Friday, January 23, 2026

Some customers the day of the local Pride parade…

...at the one (Thai) restaurant where I work now:

1) Two (like almost high school age) (white) girls come in and we sit them at a table at the back, and then when we’re off doing other stuff one just goes up to the service station and helps herself to a small styrofoam takeout box, and that’s on their table forever and they have glitter makeup stuff spread all across the table and some water and makeup stuff at the bottom of that Styrofoam box, and they have their own chairs and the unused chairs pulled out wide so it interferes with seating at the adjacent table, and at one point they even put dirty dishes on one of the adjacent tables, and when I go to reckon up with them they say yes they’re ready for the check, and then when I go to the back counter and get it and bring it up, at that point they tell me that they want to separate the bill out into two checks, and ultimately they tip less than you’re supposed to, to boot.

(For all that chaos… People would never behave like that so blithely, at a [non-Asian] restaurant.)

. . . 

2) A (quiet) (awkward) (Asian) (male-to-female trans) person who probably studies (STEM) comes in to eat by themself, and at one point they’re just kind of aimlessly wandering up the center of the restaurant with no clear purpose – looking for the restrooms? needing assistance? – and so as I walk towards them, I don't think and I’m like, “Can I help you, Sir?”

(Oops.)

. . . 

3) Two (older) (white) lesbians come in and are sitting at a corner table and for one of them I keep refilling her water glass for ever and ever, and at one point when I refill it again, she comments, “I just don’t know why I’m drinking so much water today,” to which I’m like, “Ecstasy?”, and, “You probably shouldn’t be rolling in the middle of the afternoon.”

Later, too, they have some discount coupon to pay that I’ve misfiled before, and so I tell them to wait until my coworker is back and can ring them up at the front if they bring it up there, and as soon as I say that, the one is well-meaning but a bit presumptuous and is like, “I can help you on the screen,” and she explains that she can walk me through it.
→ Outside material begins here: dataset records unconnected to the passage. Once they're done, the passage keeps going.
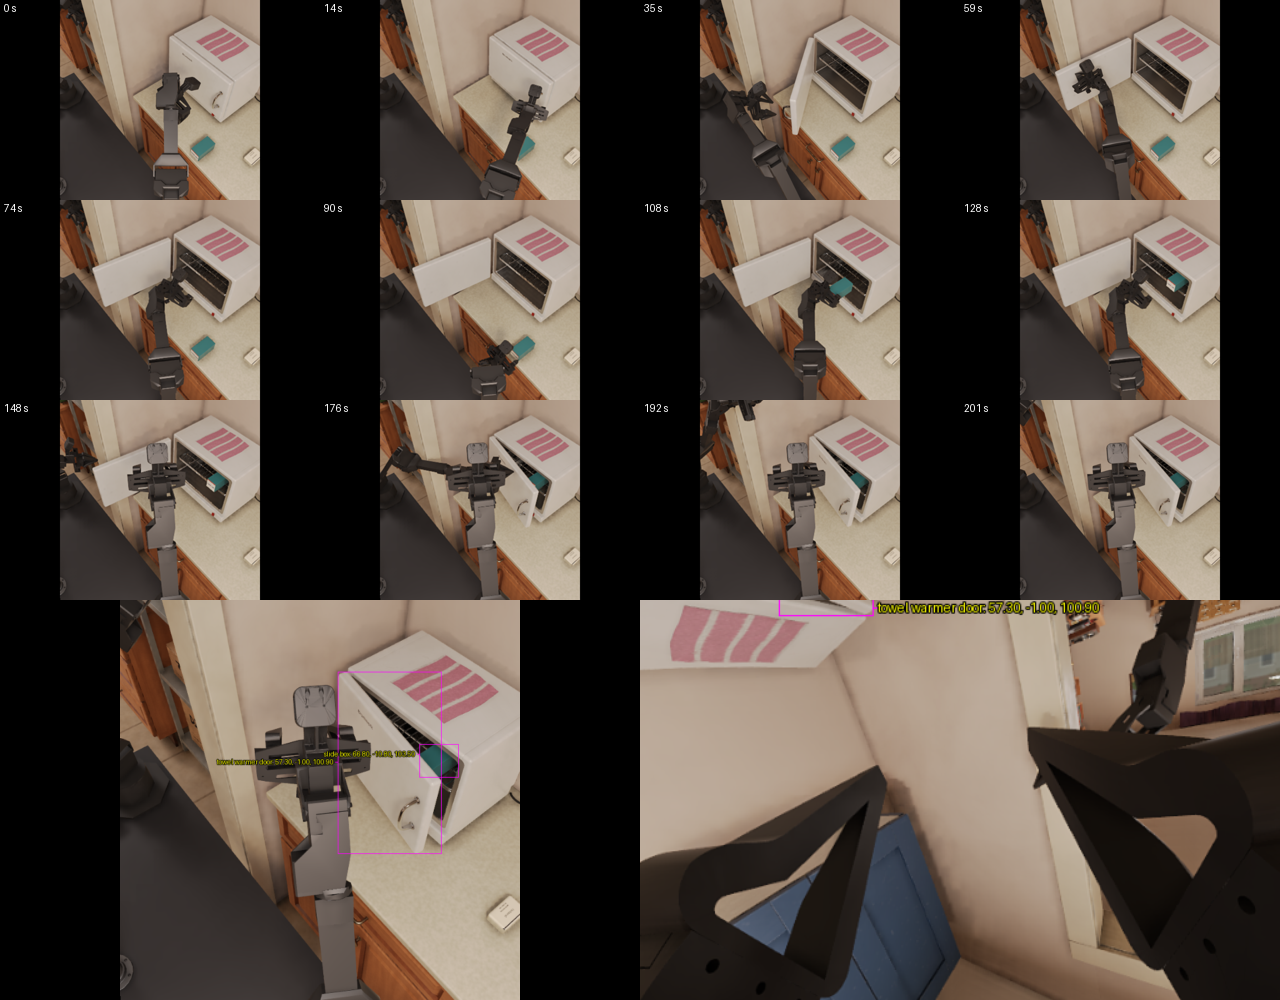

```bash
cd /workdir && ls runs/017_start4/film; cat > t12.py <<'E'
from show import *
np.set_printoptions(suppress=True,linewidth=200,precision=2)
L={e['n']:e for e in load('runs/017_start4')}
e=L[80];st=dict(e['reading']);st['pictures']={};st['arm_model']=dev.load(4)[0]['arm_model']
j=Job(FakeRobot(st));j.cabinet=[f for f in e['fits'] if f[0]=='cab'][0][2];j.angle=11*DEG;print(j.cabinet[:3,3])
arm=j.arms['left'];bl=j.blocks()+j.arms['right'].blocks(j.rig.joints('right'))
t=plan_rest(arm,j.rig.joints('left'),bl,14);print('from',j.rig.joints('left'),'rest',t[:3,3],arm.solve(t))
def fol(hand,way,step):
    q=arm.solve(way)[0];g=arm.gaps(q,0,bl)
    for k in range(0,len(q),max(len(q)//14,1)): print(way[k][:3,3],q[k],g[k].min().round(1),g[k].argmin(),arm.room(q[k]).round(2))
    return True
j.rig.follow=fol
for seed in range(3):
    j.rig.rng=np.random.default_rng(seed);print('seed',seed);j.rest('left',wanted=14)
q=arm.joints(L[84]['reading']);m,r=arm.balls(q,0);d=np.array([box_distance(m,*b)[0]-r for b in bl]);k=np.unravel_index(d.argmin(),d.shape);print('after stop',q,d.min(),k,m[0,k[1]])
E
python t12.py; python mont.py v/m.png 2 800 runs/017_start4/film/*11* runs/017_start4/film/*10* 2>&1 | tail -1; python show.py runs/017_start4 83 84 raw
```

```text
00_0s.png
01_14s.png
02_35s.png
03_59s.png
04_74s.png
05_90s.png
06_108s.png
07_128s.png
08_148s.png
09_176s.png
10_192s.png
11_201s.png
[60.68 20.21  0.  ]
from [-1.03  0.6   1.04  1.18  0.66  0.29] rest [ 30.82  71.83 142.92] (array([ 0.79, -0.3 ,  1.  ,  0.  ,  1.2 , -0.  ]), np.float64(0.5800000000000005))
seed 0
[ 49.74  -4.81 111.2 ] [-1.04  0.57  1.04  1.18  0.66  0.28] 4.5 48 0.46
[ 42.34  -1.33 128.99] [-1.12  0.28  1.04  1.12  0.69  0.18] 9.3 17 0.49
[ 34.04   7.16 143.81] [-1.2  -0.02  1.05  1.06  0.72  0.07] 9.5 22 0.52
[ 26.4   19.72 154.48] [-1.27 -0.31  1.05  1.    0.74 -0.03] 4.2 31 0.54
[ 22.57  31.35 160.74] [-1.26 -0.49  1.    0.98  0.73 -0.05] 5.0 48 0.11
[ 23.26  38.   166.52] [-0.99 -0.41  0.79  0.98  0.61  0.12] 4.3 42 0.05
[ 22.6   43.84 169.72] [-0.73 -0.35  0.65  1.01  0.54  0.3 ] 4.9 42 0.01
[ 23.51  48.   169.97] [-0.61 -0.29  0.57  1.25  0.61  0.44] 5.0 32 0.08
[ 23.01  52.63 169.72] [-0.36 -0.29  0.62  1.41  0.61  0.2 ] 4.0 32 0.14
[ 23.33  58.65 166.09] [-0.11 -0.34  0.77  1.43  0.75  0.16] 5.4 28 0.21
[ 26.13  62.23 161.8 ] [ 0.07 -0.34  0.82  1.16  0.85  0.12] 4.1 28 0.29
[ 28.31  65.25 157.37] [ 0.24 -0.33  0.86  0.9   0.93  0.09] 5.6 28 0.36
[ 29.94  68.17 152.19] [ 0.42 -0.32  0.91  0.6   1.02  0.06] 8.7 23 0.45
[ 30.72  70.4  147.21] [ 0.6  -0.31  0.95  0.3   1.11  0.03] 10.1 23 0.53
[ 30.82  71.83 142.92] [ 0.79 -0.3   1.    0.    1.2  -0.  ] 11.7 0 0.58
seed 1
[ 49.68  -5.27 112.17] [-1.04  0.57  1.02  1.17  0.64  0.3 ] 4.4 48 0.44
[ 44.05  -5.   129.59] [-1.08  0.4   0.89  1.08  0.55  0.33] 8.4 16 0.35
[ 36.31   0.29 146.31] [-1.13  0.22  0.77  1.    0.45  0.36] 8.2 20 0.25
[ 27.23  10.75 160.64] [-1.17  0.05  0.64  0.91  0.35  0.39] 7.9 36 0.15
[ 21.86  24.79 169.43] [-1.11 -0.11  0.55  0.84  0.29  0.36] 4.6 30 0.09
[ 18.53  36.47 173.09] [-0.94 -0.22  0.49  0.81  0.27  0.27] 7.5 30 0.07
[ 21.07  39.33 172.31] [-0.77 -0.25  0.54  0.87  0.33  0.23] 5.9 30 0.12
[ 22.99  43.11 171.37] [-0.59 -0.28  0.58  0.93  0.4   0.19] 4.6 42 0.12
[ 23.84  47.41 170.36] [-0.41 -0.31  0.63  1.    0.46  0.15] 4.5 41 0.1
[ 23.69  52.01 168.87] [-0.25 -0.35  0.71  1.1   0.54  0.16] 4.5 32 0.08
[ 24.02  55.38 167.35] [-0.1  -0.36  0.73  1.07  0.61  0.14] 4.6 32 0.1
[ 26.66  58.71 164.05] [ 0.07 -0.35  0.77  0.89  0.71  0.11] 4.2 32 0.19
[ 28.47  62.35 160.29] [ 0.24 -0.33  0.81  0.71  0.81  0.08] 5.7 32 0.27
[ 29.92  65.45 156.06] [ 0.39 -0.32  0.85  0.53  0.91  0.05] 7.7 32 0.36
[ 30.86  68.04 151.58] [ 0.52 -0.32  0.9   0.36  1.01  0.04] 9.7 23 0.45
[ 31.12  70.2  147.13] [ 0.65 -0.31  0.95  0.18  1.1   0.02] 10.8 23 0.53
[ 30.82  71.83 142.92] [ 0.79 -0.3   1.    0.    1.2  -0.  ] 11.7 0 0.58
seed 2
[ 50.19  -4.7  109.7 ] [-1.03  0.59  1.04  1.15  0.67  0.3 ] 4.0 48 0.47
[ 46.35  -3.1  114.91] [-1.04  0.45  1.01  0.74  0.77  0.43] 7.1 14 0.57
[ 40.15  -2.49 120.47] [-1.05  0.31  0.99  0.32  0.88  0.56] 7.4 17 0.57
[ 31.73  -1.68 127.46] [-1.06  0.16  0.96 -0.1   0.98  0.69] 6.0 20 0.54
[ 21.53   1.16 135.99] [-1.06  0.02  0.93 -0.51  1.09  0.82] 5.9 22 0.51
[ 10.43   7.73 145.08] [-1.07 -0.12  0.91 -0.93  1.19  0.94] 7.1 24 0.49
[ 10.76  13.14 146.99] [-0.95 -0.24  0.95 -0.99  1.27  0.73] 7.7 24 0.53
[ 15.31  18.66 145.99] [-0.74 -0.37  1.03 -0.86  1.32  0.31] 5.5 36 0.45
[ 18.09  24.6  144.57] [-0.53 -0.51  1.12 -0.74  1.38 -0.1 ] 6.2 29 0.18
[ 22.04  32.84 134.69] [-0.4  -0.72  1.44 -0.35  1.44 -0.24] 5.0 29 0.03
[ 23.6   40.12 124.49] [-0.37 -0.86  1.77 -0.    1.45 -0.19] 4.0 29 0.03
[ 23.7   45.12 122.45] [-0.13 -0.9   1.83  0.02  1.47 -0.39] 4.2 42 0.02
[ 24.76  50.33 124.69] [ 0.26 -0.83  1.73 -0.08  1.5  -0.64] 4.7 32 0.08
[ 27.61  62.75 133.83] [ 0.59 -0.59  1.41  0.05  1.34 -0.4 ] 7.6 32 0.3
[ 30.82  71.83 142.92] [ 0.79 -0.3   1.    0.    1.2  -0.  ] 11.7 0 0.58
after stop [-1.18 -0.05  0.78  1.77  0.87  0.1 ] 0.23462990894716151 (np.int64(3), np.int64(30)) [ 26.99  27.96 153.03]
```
(Actually, it’s a recording system we have, because in addition to having to scan the proper coupon, you have to mark down numbers and make sure it’s the active coupon rather than an old one that's pulled up in the same on-screen list, because the sh*tty website doesn’t make that clear, and sometimes you only see old coupons or you finally locate an active coupon and scan it but then it disappears and you can’t tell which number coupon you scanned, it’s all very confusing.)